What type of generative model fits my use case?

Hi, I’m a cloud architect with GenAI Inference and fine-tuning experience. I’m new to HF and training models. I’m passionate about learning by creating, so I would like to develop a new generative model to create continuous line art.

Kinetic art sand tables draw one continuous line in sand to produce an image from a track file [1]. A track file is a long list (5-10 thousand) of theta, rho coordinates in a .THR text file [2]. I used LLM-assisted development to prepare a dataset of more than 1,000 tracks, and can add more. Each track has its original THR text file converted to PNG and SVG formats. [3] This dataset is a combination of text, tabular, image, and linear data, which is making model choice more difficult.
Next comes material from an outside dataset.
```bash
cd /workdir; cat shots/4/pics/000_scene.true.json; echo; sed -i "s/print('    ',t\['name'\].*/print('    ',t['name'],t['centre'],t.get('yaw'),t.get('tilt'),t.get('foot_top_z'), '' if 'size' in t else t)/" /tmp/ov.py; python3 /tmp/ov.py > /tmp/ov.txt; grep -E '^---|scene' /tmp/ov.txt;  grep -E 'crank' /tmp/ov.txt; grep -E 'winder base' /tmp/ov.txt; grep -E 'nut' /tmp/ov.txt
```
I would like to train a model that already has a large vocabulary to produce new tracks creatively. Where should I continue my research? If you have any suggestions or questions for me, please reply! I’m Looking forward to discussing with this community.

[1] Sisyphus Industries – A Sisyphus table merges kinetic art, technology and design in stunning meditative beauty. It’s a computer-controlled Zen garden for your living room.

[2] JSisyphus/example tracks/BinarySupport.thr at master · SlightlyLoony/JSisyphus · GitHub

[3]

Hmm… Complicated case…


What you are actually modeling

A sand-table “image” is the side effect of a single continuous trajectory.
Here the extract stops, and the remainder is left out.